Pathways Associated with the Modulation of Murine and Human Reactive Astrocytesa

Functional category Molecule Signaling pathway Effect on reactive astrocytes Refs
Cytokines IL-6 GP130–JAK/STAT3 Regulates expression of GFAP, vimentin, STAT3 and other genes with STAT responsive elements [24]
CNTF GP130–JAK/STAT3 Regulates expression of GFAP, vimentin, STAT3, and other genes with STAT responsive elements [24]
TGF-β SMAD Increases vimentin, actin, and GFAP expression; contributes to scar formation [115]
IL-1β NF-κB Proinflammatory [24]
TNF NF-κB/CN–NFAT Activates expression of target genes [24]
IFN-α/β STAT1/STAT2 Antiviral [37]
IFN-γ IFNGR–JAK/STAT1 Potentiates astrocyte reactivity [116]
DAMPS ATP P2XR/P2YR–Ca2+ Proinflammatory [117]
ROS NF-κB, PI3K, MAPK Proinflammatory [118]
NO Soluble guanylyl cyclase Proinflammatory (mitochondrial impairment, neuronal injury and death) [119]
Growth factors EGF MAPK Expression of inducible NO synthase, GFAP, modification of the extracellular matrix, proliferation [120]
FGF MAPK FGF family members show differentially regulatory roles [24]
TGF-α MAPK Induces expression of GFAP and vimentin and morphological features of reactive astrocytes [121]
Hormones Progesterone Progesterone receptors Anti-inflammatory [122]
Androgens Androgen receptors Anti-inflammatory [123]
Estradiol Estrogen receptors Anti-inflammatory [124]

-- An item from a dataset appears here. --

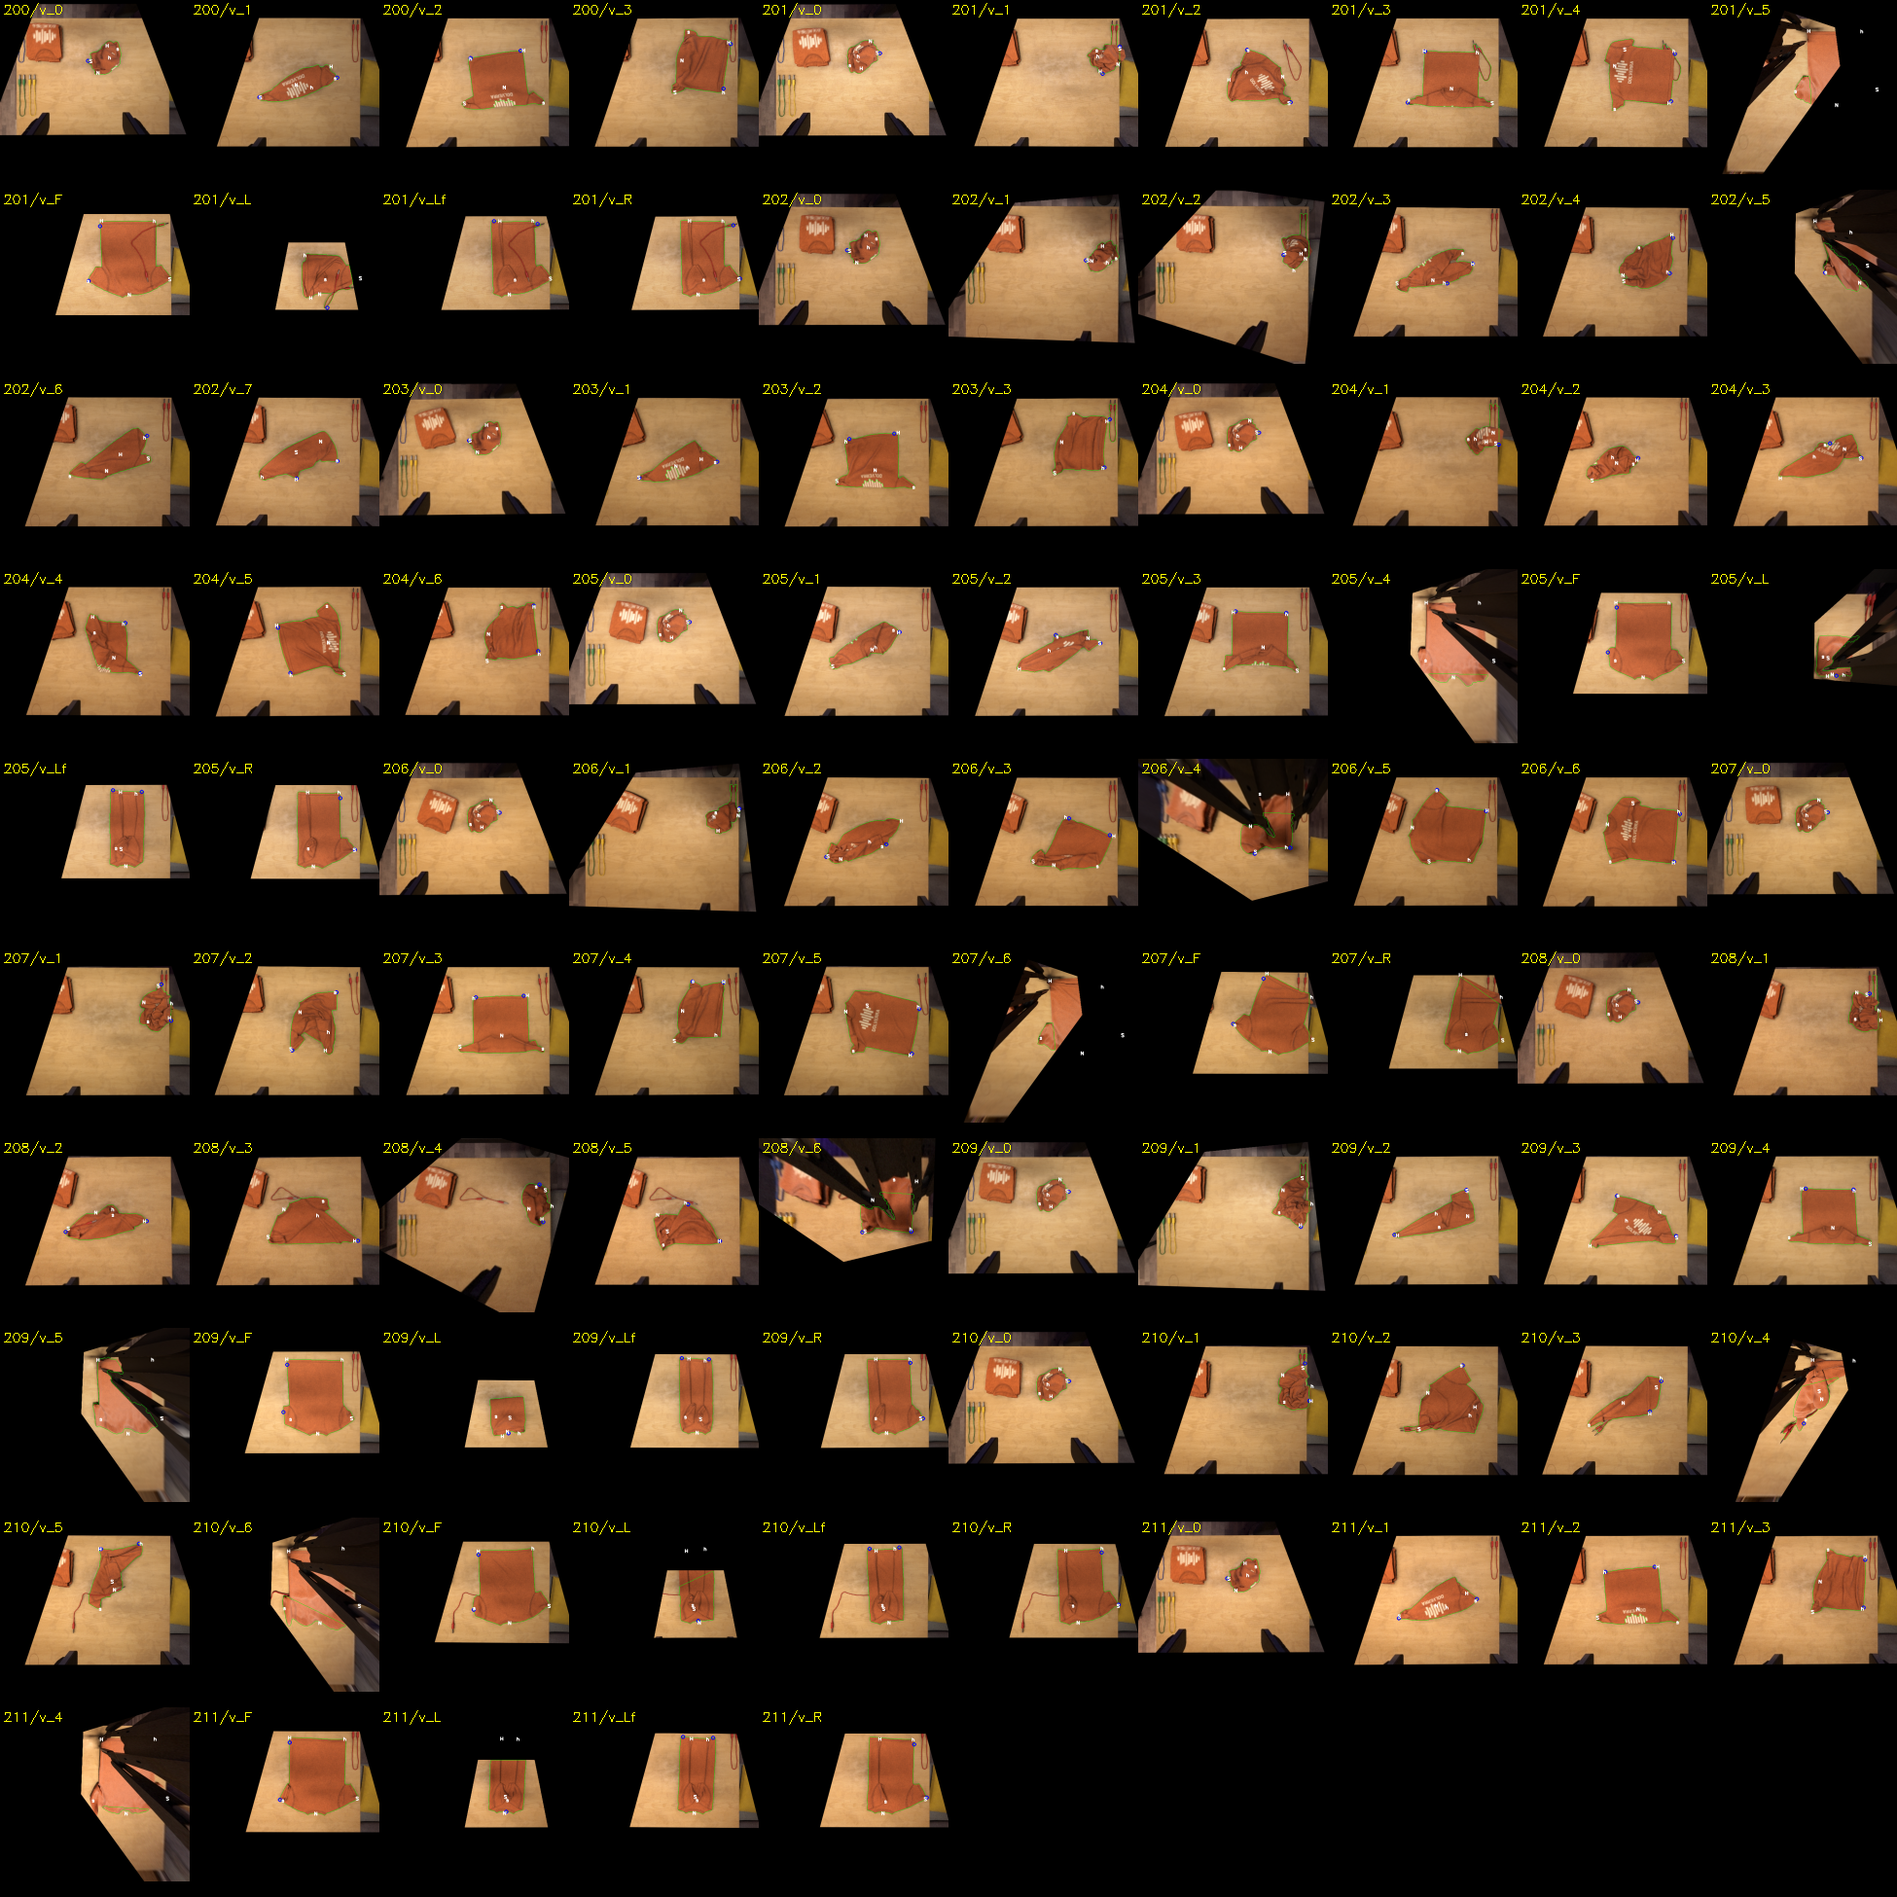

Neurodegeneration Amyloid beta RAGE/NF-κB Proinflammatory (inflammatory cytokines and NO) [125]
Neurotransmitters Glutamate CN–NFAT Context dependent (triggers or inhibits astrocyte reactivity) [24]
PAMPs LPS TLR4/NF-κB Proinflammatory [126]
dsRNA (poly I:C) TLR3 Antiviral and proinflammatory [127]
ssRNA TLR7–Myd88/NF-κB Antiviral and proinflammatory [128]
CpG DNA TLR9–Myd88/NF-κB Antiviral and proinflammatory [128]
Cytosolic DNA cGAS–STING/IFN Antiviral and proinflammatory [129]
a

Abbreviations: cGAS–STING, cGMP-AMP synthase–stimulator of interferon genes; CN–NFAT, calcineurin-nuclear factor of activated T cells; CNTF, ciliary neurotrophic factor; DAMPs, damage-associated molecular patterns; EGF, epidermal growth factor; FGF, fibroblast growth factor; GP130, glycoprotein 130; IFNGR, IFN-γ receptor; Myd88, myeloid differentiation primary response 88; NO, nitric oxide; P2XR, P2X receptor; P2YR, P2Y receptor; PI3K, phosphatidylinositol-3-kinase; RAGE, receptor for advanced glycation end products; ROS, reactive oxygen species; ssRNA, single-stranded RNA.